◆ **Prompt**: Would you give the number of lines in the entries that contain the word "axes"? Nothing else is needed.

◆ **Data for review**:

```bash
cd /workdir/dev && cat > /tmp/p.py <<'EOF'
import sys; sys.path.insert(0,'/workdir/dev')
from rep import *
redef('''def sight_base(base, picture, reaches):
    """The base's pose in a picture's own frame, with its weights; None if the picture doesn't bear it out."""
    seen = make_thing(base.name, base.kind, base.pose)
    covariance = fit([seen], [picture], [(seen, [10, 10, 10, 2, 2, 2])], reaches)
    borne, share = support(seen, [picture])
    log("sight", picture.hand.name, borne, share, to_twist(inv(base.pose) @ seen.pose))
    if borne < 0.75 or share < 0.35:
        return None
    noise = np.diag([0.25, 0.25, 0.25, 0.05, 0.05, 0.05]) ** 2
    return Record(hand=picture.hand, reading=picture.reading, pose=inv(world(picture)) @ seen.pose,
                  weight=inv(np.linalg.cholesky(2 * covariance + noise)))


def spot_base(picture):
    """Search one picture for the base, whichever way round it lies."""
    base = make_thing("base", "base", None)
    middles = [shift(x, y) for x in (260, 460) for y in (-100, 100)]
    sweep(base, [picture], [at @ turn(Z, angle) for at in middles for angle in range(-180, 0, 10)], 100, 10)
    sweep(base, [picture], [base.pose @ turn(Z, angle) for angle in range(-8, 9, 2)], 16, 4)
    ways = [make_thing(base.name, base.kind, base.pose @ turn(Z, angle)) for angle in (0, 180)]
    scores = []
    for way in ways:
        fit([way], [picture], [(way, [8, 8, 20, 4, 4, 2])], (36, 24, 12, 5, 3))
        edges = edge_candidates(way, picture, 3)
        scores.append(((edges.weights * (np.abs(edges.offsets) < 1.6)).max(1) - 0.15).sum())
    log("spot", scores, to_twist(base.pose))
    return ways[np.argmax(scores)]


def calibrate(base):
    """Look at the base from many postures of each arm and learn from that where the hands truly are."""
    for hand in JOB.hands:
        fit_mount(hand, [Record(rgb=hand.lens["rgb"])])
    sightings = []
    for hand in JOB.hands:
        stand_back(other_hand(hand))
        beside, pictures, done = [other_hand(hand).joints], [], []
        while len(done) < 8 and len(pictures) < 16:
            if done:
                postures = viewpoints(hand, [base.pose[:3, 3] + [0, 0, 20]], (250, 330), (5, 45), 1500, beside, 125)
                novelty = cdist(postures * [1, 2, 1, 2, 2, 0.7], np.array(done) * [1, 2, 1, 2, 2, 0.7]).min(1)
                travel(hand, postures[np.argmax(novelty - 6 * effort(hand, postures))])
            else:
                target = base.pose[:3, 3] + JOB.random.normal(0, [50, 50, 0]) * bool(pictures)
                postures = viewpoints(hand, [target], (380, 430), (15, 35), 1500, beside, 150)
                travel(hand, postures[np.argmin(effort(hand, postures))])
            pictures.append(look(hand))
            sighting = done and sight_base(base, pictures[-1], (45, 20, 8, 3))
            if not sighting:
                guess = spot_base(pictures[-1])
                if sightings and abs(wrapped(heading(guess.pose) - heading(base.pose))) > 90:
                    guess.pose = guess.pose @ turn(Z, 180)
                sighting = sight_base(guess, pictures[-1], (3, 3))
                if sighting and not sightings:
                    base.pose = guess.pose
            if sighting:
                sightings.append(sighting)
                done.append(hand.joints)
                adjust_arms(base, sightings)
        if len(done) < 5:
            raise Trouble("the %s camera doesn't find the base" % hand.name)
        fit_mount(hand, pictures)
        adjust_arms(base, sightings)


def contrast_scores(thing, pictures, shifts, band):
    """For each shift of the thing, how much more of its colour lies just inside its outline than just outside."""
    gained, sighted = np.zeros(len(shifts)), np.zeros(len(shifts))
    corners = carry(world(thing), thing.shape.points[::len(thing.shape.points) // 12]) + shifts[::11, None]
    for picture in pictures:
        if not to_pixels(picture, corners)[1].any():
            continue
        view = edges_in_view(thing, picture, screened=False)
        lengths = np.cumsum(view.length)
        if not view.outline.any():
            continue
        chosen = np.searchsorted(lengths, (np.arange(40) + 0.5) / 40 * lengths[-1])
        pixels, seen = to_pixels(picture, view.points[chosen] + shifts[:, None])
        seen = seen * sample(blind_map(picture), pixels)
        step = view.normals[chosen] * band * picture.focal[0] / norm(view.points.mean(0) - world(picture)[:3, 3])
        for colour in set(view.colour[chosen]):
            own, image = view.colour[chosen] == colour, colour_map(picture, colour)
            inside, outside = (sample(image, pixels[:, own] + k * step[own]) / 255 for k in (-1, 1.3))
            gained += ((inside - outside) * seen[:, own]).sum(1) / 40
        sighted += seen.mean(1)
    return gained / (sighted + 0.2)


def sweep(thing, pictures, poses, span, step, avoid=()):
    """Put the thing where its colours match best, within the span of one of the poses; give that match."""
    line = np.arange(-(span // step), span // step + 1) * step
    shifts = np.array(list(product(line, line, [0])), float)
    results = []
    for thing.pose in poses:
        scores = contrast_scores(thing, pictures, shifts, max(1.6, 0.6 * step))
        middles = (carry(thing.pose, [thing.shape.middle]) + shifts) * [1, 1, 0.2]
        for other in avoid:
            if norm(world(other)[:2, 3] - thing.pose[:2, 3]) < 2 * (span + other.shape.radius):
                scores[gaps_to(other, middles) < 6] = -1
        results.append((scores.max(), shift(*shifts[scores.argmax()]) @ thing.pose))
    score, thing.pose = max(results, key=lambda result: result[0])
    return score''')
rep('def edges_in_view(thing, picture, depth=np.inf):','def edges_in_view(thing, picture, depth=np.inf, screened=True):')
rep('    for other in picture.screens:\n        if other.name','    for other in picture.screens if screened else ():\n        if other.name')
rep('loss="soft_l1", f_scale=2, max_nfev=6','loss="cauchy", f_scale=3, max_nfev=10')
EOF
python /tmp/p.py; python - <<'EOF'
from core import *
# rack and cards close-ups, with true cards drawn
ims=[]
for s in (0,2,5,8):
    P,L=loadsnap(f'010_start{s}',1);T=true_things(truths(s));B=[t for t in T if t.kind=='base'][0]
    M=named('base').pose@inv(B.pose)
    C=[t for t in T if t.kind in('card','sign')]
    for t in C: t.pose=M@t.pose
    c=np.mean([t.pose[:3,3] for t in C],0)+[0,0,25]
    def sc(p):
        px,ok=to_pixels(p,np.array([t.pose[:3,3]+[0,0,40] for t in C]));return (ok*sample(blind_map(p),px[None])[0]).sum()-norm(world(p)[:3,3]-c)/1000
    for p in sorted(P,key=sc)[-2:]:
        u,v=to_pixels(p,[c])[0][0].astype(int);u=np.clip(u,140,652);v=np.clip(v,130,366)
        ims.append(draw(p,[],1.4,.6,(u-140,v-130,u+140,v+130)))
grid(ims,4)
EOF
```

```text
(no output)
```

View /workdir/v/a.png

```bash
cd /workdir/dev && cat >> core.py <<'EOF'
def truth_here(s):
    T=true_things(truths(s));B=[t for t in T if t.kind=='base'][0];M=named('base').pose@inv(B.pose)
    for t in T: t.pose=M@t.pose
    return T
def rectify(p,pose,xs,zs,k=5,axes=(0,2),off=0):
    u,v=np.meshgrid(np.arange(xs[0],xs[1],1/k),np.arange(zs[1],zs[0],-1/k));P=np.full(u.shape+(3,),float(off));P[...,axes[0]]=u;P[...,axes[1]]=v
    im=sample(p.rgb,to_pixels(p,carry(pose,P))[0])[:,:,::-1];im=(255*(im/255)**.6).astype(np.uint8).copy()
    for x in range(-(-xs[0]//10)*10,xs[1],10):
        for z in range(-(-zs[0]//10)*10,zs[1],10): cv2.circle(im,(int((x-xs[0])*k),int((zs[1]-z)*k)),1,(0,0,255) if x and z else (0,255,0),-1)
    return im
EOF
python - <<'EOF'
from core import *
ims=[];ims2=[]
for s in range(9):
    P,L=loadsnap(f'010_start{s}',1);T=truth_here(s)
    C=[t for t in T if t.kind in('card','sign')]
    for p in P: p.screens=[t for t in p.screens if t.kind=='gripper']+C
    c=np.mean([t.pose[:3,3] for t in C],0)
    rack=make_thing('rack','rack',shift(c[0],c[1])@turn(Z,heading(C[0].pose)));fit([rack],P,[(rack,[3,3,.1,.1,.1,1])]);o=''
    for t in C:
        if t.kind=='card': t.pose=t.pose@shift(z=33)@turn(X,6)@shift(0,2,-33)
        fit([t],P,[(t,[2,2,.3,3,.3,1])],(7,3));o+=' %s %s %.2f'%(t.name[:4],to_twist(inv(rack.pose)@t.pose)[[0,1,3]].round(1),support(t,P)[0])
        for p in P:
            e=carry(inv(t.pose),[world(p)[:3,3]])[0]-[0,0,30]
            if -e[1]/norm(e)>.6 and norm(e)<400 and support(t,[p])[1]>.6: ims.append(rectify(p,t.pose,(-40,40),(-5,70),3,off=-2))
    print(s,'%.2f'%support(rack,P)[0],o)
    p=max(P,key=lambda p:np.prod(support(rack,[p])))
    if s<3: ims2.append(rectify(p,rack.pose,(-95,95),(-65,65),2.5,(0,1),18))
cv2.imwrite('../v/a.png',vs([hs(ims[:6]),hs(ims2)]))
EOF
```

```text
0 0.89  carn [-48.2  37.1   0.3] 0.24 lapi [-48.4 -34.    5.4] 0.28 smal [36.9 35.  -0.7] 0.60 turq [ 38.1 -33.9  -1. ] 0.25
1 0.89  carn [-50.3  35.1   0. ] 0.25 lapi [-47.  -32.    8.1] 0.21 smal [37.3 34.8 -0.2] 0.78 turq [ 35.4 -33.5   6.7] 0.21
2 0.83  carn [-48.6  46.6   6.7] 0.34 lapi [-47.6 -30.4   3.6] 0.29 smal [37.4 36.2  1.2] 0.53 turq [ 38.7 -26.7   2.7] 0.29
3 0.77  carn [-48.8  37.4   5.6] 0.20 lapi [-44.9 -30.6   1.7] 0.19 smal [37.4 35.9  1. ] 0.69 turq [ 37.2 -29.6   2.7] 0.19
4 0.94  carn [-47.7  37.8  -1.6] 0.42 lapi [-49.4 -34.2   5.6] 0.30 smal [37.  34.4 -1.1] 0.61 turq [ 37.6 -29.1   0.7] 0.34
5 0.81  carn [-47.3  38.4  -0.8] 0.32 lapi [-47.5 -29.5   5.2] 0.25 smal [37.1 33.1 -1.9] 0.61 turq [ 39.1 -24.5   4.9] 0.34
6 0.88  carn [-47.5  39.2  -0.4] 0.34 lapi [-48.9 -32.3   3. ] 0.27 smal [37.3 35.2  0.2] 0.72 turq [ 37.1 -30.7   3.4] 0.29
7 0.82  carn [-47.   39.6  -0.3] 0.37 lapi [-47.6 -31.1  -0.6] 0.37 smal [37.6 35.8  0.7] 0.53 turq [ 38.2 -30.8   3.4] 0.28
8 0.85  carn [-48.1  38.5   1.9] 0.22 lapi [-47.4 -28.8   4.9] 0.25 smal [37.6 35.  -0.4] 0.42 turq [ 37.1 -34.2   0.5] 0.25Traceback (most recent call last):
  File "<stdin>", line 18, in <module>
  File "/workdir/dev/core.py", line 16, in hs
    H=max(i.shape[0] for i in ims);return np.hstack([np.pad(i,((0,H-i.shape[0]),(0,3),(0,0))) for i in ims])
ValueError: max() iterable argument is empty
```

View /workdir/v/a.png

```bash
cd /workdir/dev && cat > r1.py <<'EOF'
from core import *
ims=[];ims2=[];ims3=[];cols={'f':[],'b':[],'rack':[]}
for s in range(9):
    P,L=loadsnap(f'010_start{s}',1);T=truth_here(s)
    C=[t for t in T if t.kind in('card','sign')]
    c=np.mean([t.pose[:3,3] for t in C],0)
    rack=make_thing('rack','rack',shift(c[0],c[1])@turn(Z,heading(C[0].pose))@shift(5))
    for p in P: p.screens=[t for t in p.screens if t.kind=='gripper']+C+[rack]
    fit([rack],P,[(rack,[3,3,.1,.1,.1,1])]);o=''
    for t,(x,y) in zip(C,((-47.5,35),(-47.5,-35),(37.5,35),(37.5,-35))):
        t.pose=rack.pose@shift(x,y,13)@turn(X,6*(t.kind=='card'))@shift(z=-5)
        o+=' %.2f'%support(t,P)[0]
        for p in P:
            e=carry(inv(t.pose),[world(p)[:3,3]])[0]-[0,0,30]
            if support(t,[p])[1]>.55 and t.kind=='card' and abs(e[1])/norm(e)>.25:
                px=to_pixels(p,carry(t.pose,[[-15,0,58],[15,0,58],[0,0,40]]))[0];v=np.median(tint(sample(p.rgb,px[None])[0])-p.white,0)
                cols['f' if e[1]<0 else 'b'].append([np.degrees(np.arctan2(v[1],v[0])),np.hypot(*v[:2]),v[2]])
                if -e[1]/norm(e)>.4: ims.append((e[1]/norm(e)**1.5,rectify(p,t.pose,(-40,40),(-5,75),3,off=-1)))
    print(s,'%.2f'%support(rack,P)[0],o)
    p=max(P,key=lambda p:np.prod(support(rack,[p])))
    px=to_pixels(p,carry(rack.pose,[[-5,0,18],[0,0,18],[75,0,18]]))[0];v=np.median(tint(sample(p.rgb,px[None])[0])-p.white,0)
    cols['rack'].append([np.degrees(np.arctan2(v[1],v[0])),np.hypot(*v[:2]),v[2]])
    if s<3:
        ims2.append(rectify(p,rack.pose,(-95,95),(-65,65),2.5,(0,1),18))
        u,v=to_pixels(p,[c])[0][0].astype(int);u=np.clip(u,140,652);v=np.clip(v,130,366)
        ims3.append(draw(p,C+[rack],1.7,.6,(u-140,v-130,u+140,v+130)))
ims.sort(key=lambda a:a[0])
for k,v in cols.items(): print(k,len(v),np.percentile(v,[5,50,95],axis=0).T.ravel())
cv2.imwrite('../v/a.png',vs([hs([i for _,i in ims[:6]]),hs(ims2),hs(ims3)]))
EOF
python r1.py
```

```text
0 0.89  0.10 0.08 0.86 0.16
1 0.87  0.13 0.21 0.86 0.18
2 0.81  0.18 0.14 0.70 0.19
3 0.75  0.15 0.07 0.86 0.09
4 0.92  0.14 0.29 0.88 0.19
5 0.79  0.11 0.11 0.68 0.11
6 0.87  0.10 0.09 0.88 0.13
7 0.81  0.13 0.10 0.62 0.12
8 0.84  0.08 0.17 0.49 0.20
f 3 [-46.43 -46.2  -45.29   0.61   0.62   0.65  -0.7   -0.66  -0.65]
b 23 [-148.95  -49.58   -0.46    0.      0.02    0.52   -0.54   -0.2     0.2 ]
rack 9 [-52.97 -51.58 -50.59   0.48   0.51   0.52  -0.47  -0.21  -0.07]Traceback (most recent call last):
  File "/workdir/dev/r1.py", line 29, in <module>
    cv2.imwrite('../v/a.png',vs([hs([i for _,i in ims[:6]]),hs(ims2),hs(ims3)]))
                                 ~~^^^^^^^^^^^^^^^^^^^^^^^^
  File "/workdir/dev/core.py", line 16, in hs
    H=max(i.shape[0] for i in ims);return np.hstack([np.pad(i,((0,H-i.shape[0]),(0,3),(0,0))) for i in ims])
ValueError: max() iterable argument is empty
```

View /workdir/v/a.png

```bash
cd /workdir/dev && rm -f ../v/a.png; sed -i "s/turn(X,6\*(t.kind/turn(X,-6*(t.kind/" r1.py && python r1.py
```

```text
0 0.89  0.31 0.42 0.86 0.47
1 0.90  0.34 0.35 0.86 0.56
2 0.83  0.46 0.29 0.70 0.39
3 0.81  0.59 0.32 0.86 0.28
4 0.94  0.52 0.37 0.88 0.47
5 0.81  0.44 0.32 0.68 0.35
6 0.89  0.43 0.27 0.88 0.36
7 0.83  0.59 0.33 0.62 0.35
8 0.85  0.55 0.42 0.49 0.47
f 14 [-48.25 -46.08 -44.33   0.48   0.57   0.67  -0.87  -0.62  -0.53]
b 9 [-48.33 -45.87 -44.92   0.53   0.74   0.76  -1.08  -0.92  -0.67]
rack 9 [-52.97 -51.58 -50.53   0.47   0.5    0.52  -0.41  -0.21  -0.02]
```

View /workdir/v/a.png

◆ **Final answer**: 2